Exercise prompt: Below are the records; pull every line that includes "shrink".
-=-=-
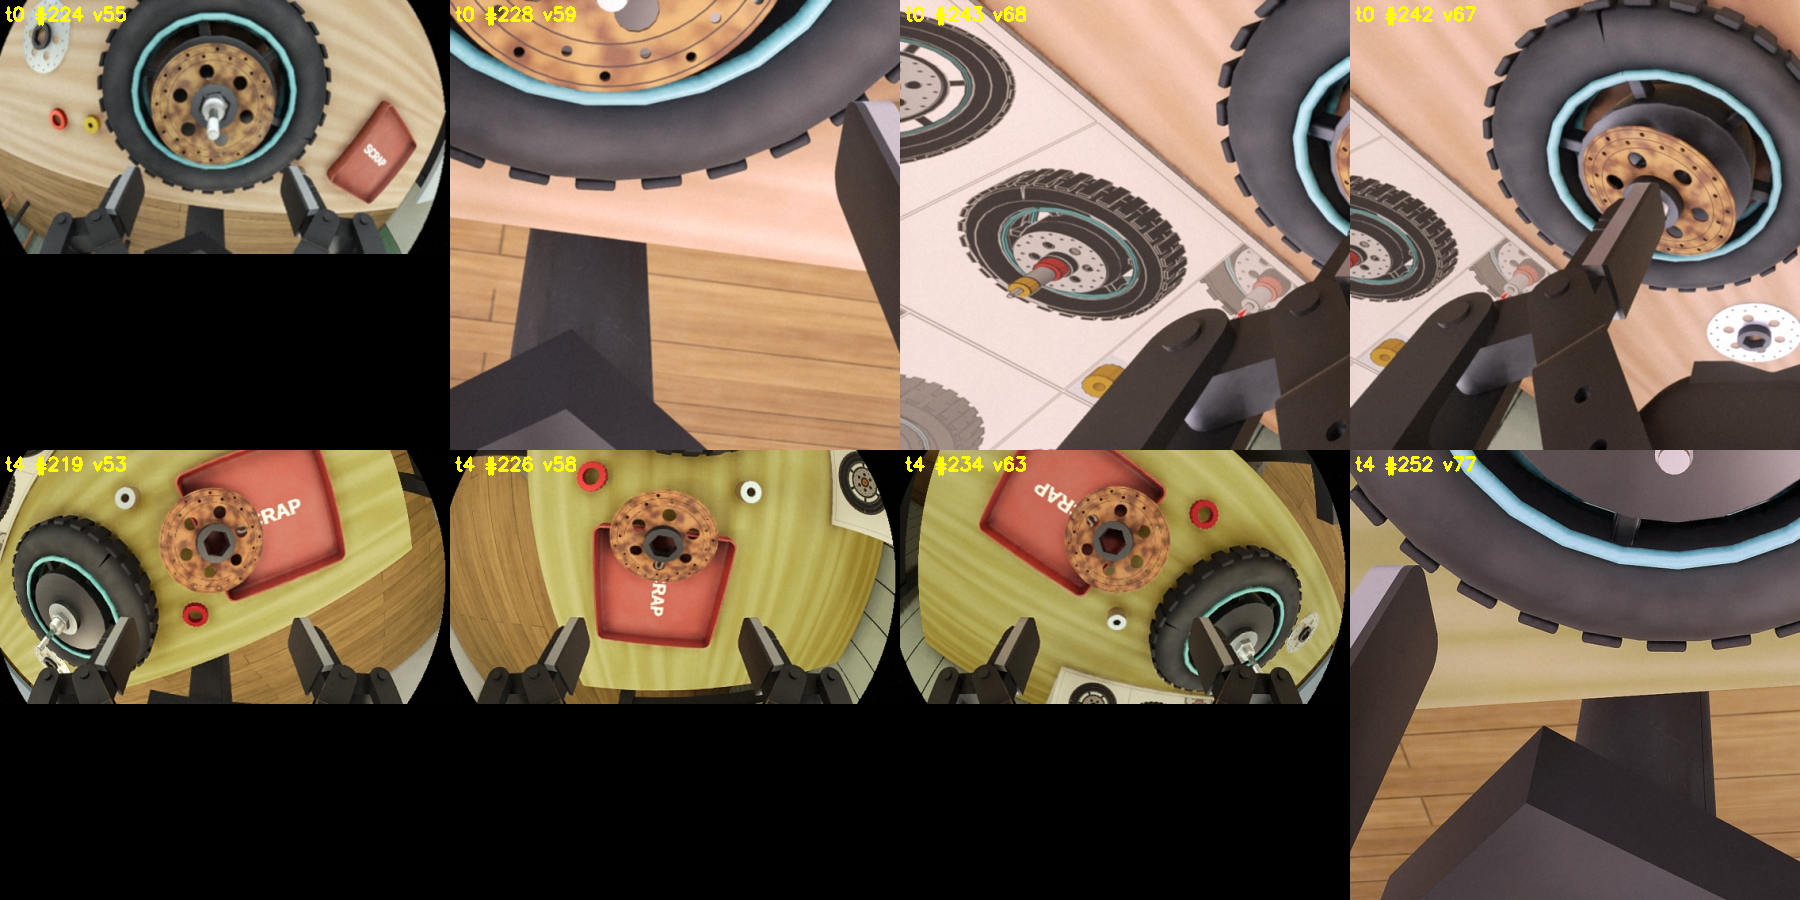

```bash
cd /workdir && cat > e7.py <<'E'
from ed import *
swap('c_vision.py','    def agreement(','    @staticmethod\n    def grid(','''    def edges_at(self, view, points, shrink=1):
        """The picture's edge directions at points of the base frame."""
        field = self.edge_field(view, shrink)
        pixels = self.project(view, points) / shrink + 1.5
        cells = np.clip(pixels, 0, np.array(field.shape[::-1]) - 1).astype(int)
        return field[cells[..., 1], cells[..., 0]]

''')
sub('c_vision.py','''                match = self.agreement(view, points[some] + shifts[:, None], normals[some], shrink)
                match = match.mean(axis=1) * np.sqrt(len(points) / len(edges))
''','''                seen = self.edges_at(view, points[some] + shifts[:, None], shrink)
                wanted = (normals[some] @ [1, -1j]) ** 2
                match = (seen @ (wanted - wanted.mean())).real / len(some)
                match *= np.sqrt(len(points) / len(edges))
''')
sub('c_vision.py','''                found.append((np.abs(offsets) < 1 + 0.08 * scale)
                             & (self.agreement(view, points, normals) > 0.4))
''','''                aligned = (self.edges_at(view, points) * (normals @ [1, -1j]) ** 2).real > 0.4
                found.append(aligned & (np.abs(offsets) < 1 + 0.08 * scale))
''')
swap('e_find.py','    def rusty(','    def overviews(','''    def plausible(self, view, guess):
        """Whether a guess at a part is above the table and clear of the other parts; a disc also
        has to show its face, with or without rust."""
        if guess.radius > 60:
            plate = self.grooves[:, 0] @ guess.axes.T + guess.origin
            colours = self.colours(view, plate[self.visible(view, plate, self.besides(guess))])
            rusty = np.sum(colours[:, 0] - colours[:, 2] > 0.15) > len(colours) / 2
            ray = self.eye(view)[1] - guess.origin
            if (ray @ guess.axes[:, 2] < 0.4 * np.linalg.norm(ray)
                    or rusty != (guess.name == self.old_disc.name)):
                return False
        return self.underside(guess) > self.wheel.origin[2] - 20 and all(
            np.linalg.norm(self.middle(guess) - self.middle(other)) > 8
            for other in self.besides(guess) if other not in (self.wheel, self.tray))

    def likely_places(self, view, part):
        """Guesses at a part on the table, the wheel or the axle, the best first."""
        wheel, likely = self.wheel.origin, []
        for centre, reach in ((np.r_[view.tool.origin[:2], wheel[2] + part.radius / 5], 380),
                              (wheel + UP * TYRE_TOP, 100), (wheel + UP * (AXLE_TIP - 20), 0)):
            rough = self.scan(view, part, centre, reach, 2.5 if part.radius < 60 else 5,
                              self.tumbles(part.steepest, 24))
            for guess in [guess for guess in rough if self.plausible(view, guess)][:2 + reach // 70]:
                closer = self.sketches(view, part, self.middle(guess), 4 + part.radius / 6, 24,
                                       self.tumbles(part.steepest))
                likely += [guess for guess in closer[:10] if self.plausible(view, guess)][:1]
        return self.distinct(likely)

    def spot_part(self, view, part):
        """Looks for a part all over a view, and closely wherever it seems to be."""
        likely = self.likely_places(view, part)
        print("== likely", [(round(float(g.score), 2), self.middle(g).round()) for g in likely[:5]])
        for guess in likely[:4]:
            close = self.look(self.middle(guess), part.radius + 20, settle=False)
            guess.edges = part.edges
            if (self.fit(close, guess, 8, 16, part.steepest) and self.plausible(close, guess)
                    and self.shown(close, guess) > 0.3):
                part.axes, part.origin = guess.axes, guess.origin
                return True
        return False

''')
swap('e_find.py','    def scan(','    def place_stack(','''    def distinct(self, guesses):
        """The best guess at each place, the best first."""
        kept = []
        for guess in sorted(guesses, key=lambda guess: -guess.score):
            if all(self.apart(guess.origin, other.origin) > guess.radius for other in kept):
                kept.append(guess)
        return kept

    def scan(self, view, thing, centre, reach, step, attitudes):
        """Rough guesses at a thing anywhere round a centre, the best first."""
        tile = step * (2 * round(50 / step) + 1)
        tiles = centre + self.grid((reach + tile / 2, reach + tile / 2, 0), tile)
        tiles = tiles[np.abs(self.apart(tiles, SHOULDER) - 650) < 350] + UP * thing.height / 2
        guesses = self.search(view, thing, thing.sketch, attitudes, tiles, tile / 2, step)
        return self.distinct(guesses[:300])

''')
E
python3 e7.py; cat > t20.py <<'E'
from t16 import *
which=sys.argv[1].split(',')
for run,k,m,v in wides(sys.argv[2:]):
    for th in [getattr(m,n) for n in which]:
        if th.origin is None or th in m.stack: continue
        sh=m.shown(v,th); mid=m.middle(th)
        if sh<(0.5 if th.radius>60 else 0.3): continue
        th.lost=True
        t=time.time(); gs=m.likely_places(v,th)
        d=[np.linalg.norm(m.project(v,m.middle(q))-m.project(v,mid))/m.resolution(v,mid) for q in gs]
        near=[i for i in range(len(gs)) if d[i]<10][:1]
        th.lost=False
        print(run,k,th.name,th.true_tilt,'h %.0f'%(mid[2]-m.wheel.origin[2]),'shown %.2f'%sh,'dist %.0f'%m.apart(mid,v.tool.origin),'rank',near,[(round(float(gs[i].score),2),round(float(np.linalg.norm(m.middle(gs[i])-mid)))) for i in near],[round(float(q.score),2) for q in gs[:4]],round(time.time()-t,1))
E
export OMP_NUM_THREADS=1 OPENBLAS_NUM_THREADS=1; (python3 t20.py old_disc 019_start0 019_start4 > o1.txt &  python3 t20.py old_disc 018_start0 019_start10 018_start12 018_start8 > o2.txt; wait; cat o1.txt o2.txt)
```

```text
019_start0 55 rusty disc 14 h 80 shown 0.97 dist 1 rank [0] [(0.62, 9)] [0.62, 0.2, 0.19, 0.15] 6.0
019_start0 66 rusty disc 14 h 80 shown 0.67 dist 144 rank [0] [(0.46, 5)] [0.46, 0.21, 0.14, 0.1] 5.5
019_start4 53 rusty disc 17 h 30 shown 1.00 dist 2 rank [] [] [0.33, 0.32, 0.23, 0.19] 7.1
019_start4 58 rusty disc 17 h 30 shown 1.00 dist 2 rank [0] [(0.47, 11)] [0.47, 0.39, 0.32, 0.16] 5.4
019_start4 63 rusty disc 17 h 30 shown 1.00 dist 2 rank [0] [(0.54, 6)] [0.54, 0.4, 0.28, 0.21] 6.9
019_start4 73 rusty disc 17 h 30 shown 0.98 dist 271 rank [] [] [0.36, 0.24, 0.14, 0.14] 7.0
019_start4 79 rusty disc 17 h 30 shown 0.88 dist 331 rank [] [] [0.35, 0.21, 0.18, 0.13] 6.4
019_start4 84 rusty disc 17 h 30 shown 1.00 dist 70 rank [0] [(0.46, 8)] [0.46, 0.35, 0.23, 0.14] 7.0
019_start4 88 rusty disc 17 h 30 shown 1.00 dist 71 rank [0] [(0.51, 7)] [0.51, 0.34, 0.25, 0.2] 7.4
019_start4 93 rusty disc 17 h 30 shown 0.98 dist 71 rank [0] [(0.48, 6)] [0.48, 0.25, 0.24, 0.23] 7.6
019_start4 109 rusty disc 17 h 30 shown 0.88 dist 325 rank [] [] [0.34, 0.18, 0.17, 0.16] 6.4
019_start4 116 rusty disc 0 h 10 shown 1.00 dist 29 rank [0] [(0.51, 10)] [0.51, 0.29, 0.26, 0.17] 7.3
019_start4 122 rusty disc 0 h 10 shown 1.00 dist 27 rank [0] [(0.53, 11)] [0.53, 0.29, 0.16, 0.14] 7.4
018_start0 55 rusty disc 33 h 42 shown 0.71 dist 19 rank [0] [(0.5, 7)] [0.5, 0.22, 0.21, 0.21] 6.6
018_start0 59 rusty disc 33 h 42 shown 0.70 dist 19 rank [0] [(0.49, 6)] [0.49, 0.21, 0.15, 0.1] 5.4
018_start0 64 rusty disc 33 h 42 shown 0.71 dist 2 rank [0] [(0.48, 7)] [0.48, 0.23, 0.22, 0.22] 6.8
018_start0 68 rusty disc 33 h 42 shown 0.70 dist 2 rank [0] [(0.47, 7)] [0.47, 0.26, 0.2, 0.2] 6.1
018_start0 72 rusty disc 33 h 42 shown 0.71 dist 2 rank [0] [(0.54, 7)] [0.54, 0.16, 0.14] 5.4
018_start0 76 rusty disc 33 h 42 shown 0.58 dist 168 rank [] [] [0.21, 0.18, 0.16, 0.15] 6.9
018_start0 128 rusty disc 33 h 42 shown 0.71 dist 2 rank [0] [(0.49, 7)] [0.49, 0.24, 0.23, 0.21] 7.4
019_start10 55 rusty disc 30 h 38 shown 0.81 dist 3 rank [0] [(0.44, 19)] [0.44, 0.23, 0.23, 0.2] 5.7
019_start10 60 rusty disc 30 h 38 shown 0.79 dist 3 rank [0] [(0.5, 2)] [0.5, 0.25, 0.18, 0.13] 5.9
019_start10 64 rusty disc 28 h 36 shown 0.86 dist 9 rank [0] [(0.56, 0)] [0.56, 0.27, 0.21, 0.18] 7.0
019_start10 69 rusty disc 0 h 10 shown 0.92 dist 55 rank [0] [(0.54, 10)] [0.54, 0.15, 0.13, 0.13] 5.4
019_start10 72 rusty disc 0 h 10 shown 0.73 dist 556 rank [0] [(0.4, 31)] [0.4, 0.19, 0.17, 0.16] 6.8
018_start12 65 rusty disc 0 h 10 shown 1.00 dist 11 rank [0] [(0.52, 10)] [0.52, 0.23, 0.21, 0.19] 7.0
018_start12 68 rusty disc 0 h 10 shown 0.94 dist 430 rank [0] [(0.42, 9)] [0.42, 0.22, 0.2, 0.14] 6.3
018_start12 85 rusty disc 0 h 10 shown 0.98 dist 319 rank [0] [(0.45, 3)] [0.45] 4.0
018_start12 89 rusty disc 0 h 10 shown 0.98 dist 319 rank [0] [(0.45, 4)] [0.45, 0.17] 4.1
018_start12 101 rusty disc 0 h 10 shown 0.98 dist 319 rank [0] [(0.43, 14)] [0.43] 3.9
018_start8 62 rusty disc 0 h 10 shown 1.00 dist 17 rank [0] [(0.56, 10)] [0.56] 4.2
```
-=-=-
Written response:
swap('c_vision.py','    def agreement(','    @staticmethod\n    def grid(','''    def edges_at(self, view, points, shrink=1):
        field = self.edge_field(view, shrink)
        pixels = self.project(view, points) / shrink + 1.5
sub('c_vision.py','''                match = self.agreement(view, points[some] + shifts[:, None], normals[some], shrink)
''','''                seen = self.edges_at(view, points[some] + shifts[:, None], shrink)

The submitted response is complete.